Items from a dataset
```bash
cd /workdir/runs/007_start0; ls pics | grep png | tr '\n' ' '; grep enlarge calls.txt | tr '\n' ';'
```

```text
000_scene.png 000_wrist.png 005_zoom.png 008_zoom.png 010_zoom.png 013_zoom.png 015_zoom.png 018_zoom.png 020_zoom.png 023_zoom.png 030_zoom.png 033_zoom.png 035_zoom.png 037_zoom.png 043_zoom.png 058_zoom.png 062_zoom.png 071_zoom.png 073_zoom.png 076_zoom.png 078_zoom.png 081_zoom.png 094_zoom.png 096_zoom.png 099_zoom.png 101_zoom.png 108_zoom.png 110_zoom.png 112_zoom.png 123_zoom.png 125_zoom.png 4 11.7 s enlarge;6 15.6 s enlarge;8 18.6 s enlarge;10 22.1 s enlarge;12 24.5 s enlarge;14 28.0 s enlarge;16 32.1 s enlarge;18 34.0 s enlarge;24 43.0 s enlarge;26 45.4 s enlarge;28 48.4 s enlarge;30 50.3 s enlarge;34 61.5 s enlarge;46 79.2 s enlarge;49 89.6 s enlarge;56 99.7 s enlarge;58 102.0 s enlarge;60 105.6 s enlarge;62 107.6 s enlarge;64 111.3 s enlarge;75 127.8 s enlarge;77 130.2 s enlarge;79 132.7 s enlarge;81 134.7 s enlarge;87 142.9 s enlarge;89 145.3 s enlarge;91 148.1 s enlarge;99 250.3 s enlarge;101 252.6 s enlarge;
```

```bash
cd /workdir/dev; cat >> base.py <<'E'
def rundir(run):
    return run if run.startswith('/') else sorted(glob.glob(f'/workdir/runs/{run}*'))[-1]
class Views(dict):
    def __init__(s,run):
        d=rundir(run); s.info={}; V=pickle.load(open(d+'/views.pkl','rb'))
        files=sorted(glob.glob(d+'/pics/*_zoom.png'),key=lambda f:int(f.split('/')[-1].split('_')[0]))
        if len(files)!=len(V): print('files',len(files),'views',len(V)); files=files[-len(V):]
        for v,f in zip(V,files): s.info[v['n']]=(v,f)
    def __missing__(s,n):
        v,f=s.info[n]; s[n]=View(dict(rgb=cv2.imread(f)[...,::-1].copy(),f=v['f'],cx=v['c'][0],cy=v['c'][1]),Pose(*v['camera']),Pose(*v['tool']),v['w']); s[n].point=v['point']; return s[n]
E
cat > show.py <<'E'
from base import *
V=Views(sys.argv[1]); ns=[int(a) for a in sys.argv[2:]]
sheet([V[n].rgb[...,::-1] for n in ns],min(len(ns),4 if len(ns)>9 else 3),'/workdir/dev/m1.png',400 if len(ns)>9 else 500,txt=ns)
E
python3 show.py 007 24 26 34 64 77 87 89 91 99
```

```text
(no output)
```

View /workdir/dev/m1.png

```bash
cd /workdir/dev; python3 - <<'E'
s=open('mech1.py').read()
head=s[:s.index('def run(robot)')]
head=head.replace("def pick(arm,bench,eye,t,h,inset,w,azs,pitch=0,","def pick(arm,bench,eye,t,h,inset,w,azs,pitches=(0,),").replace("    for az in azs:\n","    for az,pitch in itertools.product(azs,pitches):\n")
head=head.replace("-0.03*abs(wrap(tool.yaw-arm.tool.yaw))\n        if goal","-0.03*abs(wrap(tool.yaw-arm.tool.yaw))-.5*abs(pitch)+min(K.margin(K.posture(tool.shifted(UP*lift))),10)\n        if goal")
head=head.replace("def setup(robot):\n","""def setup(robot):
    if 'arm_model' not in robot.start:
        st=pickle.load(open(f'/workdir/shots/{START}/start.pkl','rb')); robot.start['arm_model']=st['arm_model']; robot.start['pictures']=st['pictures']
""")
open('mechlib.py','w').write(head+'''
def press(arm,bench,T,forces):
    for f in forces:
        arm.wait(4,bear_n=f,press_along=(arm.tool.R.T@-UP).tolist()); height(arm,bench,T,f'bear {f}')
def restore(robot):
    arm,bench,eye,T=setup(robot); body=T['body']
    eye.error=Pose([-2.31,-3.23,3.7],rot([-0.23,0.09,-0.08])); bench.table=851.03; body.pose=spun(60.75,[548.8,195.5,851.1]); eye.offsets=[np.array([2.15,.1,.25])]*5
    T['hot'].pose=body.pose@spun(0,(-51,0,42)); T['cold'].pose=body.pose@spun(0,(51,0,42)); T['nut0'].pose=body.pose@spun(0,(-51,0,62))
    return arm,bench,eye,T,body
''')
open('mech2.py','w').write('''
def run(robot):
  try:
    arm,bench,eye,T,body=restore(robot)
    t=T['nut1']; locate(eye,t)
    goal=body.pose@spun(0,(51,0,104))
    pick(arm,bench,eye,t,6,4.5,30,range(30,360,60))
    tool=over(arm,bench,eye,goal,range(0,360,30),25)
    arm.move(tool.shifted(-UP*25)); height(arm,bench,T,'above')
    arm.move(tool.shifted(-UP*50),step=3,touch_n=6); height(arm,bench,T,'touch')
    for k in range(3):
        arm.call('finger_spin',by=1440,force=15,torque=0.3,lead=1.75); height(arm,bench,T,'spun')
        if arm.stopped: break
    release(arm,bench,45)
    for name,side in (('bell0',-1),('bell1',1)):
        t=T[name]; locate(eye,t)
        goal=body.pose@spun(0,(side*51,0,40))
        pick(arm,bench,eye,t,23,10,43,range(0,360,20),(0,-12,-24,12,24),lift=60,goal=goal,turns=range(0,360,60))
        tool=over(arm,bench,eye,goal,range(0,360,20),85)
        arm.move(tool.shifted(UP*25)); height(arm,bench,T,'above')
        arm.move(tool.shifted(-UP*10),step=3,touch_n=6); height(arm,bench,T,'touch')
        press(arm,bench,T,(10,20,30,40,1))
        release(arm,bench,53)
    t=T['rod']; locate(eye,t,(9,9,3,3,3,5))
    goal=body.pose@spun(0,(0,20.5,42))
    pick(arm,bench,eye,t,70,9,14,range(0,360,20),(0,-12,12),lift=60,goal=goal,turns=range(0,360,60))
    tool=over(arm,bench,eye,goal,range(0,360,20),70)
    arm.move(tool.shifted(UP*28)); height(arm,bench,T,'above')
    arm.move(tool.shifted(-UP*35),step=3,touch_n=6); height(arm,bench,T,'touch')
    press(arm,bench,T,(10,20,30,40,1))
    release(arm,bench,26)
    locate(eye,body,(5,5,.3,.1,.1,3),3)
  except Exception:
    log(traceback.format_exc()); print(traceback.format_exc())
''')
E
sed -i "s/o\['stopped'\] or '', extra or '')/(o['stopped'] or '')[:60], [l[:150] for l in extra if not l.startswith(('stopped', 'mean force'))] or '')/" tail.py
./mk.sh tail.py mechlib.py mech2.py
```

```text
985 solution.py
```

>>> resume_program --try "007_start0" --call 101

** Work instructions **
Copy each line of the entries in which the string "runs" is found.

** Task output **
cd /workdir/runs/007_start0; ls pics | grep png | tr '\n' ' '; grep enlarge calls.txt | tr '\n' ';'
    return run if run.startswith('/') else sorted(glob.glob(f'/workdir/runs/{run}*'))[-1]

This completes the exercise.